Panaji β the capital β comes from Panaji or Ponjim, which is from the Konkani PonnjΓͺ, meaning 'land that does not flood.' The Portuguese wrote it as Pangim and eventually Nova Goa when they moved the capital there from Old Goa in the eighteenth century as the old capital emptied out due to disease.
Vasco da Gama β the city named after the great explorer. A Portuguese name given to a new port town, now Goa's largest city.
Margao β from the Konkani Mardgaon, meaning great village β Mardgaon is the district headquarters of Salcete and the second largest city. Its name is pre-Portuguese but its Portuguese-era colonial layer is visible in the wide boulevards, the Monte Hill with the Church of the Holy Spirit, the grand old houses of the Latin Quarter.
Colva, Benaulim, Cavelossim β these are beach names in Salcete. Colva comes from the Konkani Kolem. Benaulim is from the Konkani Bambolim or a local variant. The Portuguese did not rename most of the villages β they adapted the existing names to their phonology. So a name like Candolim is the Portuguese adaptation of the Konkani Khanda Odem. Calangute is from the Konkani Kolanguttem. These names preserved fragments of the pre-Portuguese landscape.
Old Goa β Velha Goa, or the Konkani Goa Velha β the old capital on the Mandovi. Now a small village with extraordinary churches. The Portuguese built their golden capital here and then abandoned it as disease, particularly cholera and malaria, swept through repeatedly in the seventeenth and eighteenth centuries. The capital moved to Panaji, and Old Goa slowly became the village it is today β a UNESCO World Heritage Site surrounded by paddy fields.
The names of the talukas β Tiswadi from the Konkani for thirty villages; Bardez, possibly from the Konkani bahir des meaning outer land; Salcete from the Portuguese corruption of the Konkani sashti, meaning sixty, as in sixty villages. These administrative names encode the ancient geography of Goan village organisation.
[40β55 minutes: Activity and Discussion]
Let us hear those family word lists now. Who wants to start? Fatima, what did your grandmother tell you?
[Allow student response]
Wonderful β camarΓ£o for prawn. Absolutely Portuguese β camarΓ£o is the Portuguese word. Now used as the standard Konkani word in coastal communities. Your grandmother had no idea it was Portuguese?
[Allow response]
Exactly. And that is the point. The word has been Goan for so long that its foreign origin is genuinely invisible.
Deepak, what about your family?
[Allow student response]
Interesting β and that is a case where the word has a Konkani competitor. Some families use one, some use the other. That kind of synonymy β where a Portuguese borrowing and a native Konkani word coexist for the same thing β is very common and worth noting.

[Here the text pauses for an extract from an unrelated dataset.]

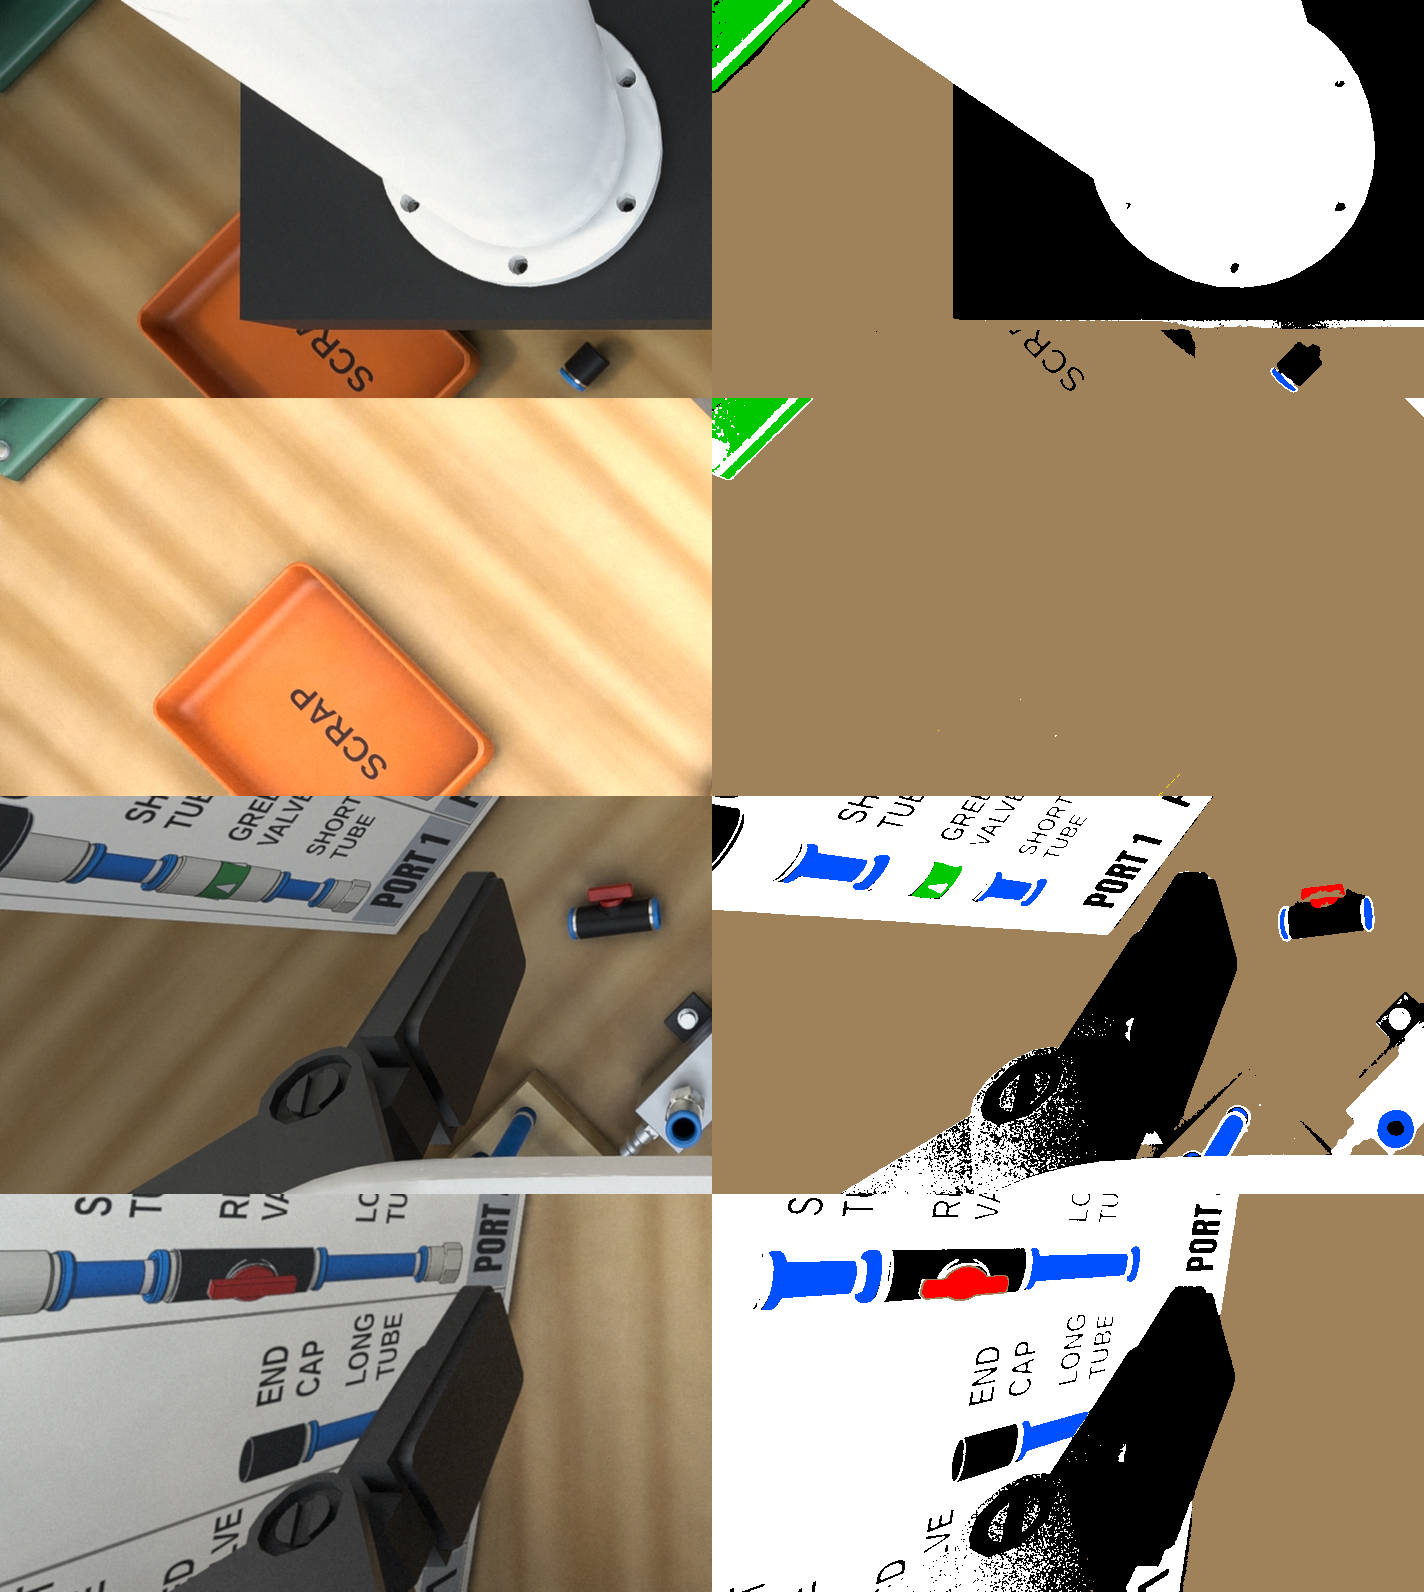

So let me ask the whole class now. The word susegad β that beautiful word for the relaxed Goan pace of life β is a Portuguese borrowing, as we discussed. So let me ask you: is susegad a part of Goan identity, or is it a Portuguese imposition that Goans have mistakenly adopted as their own? I want to hear from someone who thinks it is genuinely Goan identity, and someone who wants to challenge that.
[Allow discussion]
Good. I think the most honest answer is: it is both. The relaxed pace may well reflect something about the Goan climate, the ecology, the communidade system's relative security. But the word that expresses it β and the specific cultural coding of it as a positive virtue β that has Portuguese origins. The word and the concept have grown together into something that is genuinely Goan.
[55β60 minutes: Summary and Assignment]
To summarise today: we explored the Porkonkani phenomenon β the deep structural mixing of Portuguese vocabulary into Konkani grammar; idiomatic expressions and what they reveal about Goan social psychology, including susegad, prova, and the diaspora idiom; and the historical memory embedded in Goa's place names. We saw how language is not just a vehicle of communication but a carrier of cultural identity, social values, and historical memory.
Your assignment: write a two-paragraph reflection on the word susegad. First paragraph: what does it mean to you personally, and do you think it accurately describes a real Goan quality? Second paragraph: knowing that it comes from the Portuguese word sossegado, does that change how you feel about it? Should Goans continue to use it proudly, or should they replace it with a Konkani-origin equivalent?
In our next lecture β Lecture 17 β we move from language to life-cycle rituals. We will examine the Customs of Birth in traditional Goan society. This is rich territory β the rituals that surround the birth of a child in Goan families, Hindu and Catholic, carry layers of ancient practice and Portuguese-era adaptation that are fascinating to unpack. Come with your family stories, because everyone has them. See you next time!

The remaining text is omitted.